Okay, maybe not the same thing. But close enough; they both would literally move the entire family to a new state just to keep C.J. in a place where he was comfortable and happy liking “boy” stuff. They didn’t so much want to change him as encourage him, but also have him be a person that wouldn’t have to go through the difficulty that they knew a gender nonconforming person would have to go through. But they did also question the ethical and moral dilemma of whether or not they should move the family if it meant it would help change C.J.’s gender preferences and expressions. However, they quickly realize that “C.J.’s gender identity, his perception of gender, and his unique gender presentation are a part of him; they go where he goes.”
The whole book is really a record of coming to that realization. How to deal with grandparents who’re not as supportive as you’d like them to be (tell them about the blog you’ve been keeping which chronicles your challenges and blessings of parenting a gender nonconforming child; hilarity will ensue. So will more understanding and acceptance), what you want your husband to know in case something terrible happens and you’re not around to be his mother (write a heart-breaking letter to your husband about what to do in this morbid worst-case scenario that is also the best written example I’ve ever seen of a mother’s love. I cried. A lot.), what to do when your son tells you that when he grows up, he wants to be a girl (Panic. Breathe. Research. Panic again. Breathe summore. Deal and love him no matter what.)

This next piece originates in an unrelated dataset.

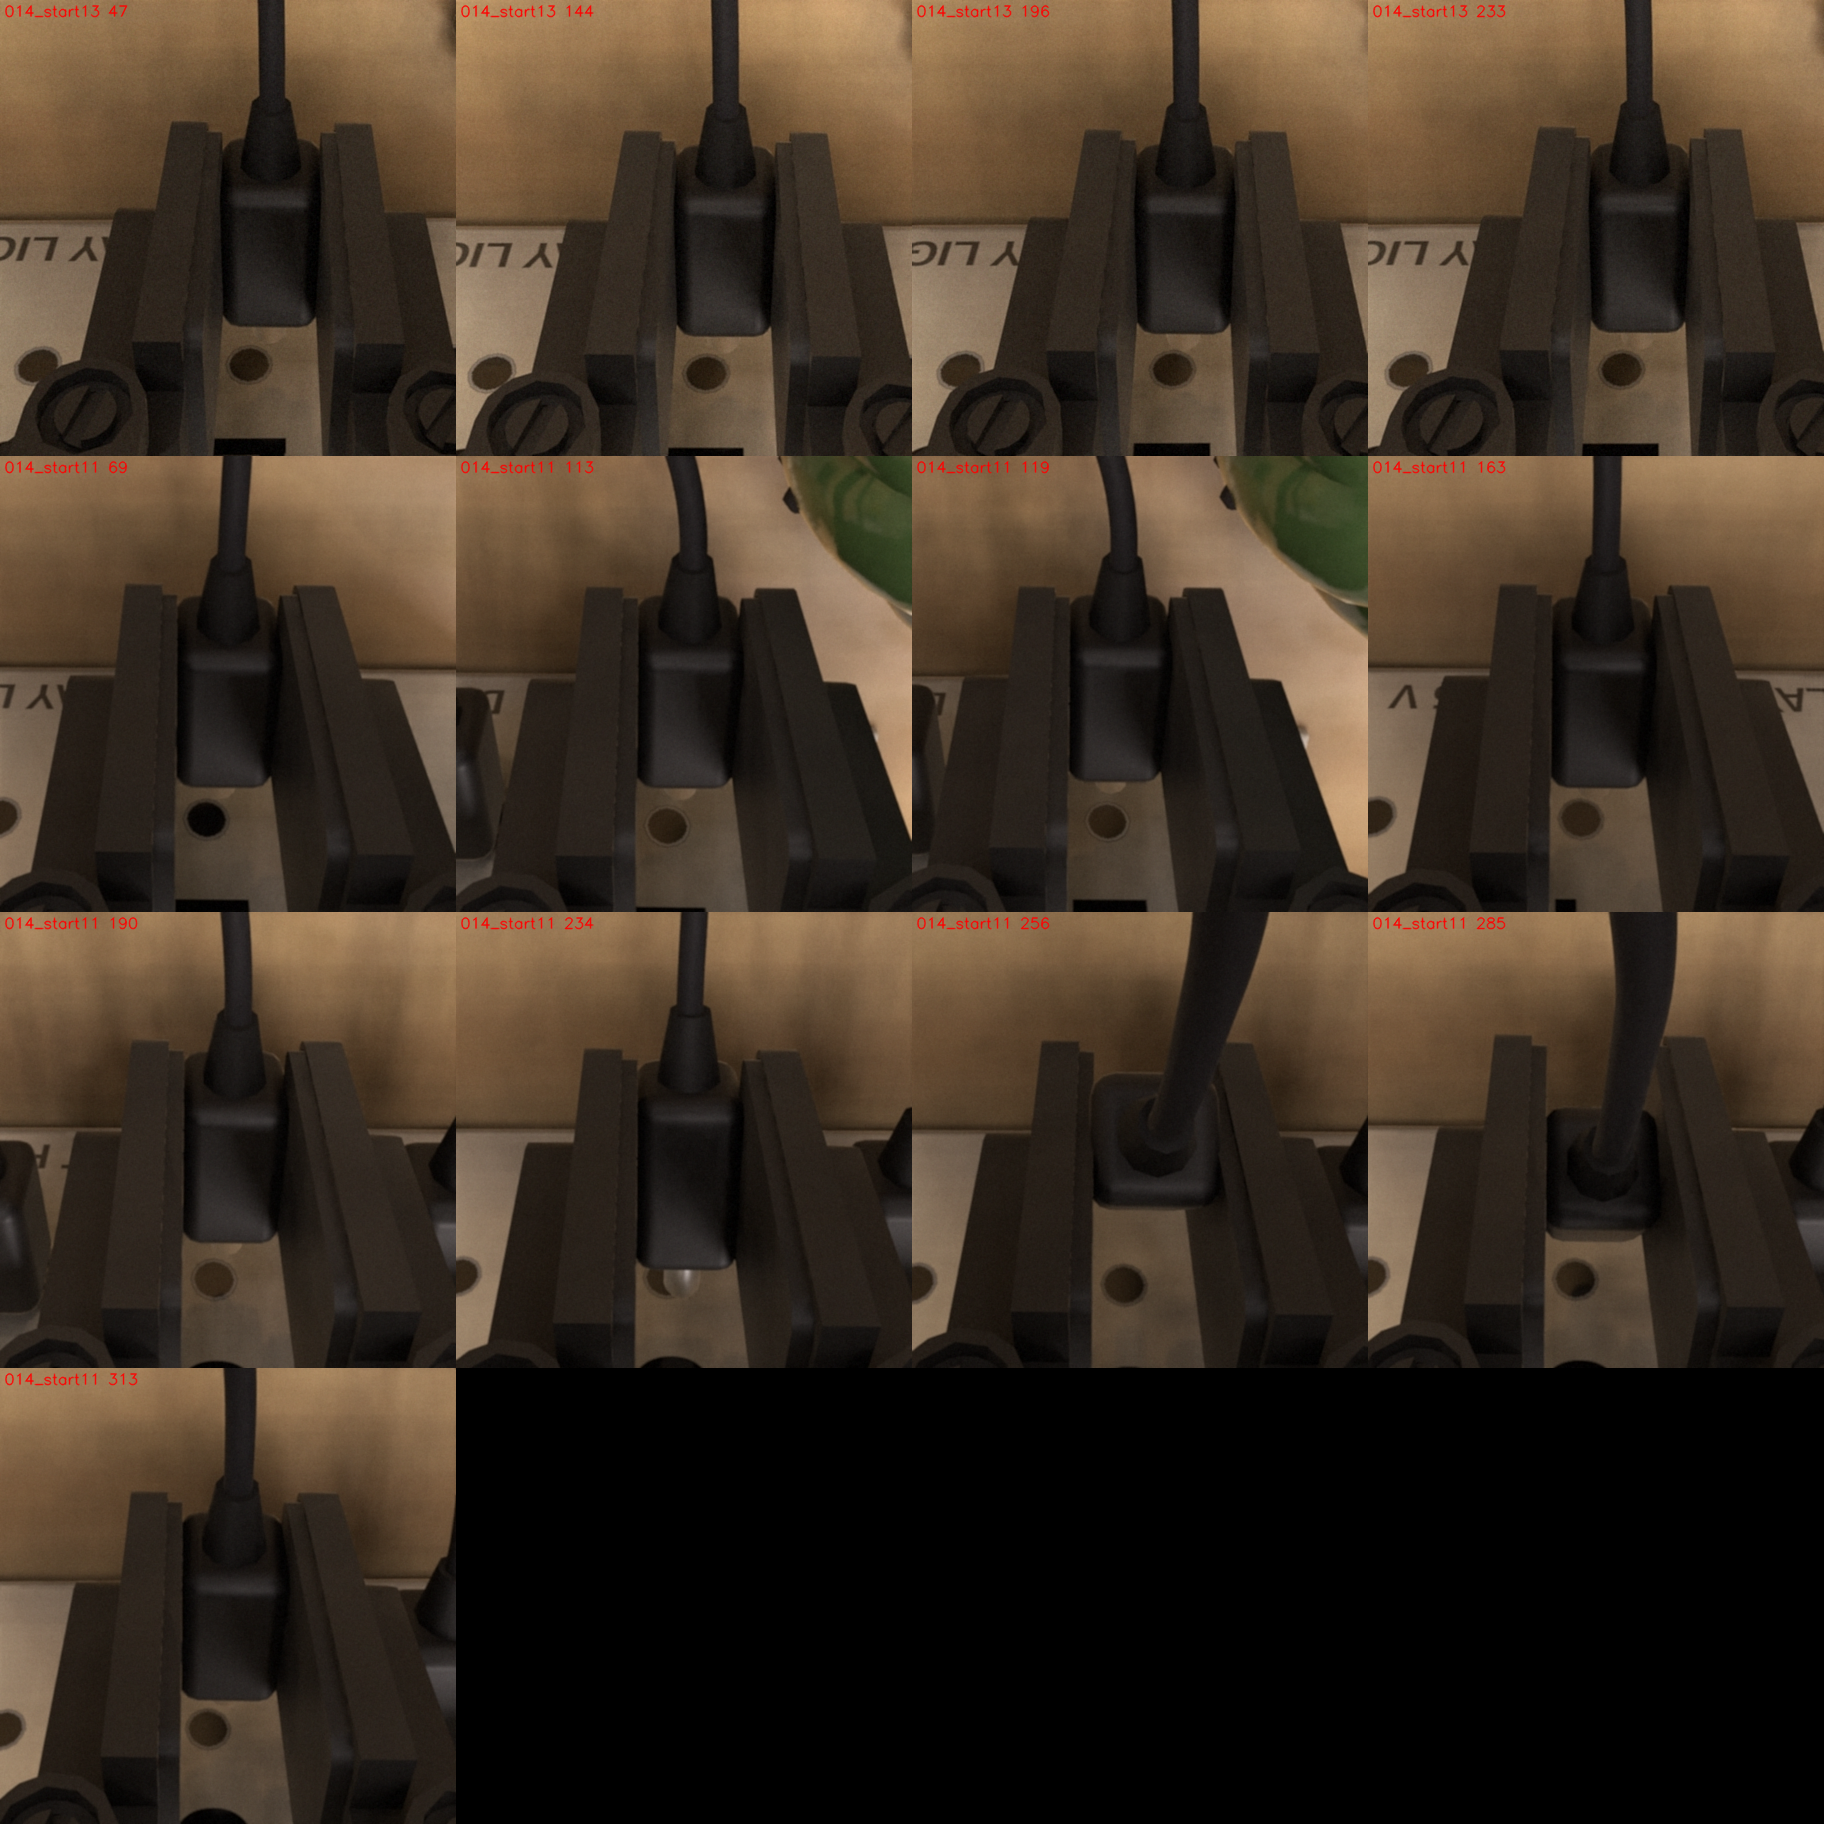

That kind of summarizes the book’s and Duron’s mentality: love your child(ren) no matter what. It may seem like a simple and obvious thing to do, but it’s not always easy. I know it was a struggle for my dad to accept that I was bisexual, after I came out, but he did. He even, years later, told me my gay best friend was “really talented” and a good guy. This is why we need books like Raising My Rainbow and why Duron is so wonderful. The more rainbows that are openly, lovingly, proudly raised, the more acceptance people everywhere will be able to give and feel. And that is something that’s very right in the world.
*This book is officially released on September 3rd, 2013. I was fortunate enough to win a copy as part of a First Reads giveaway on goodreads.com.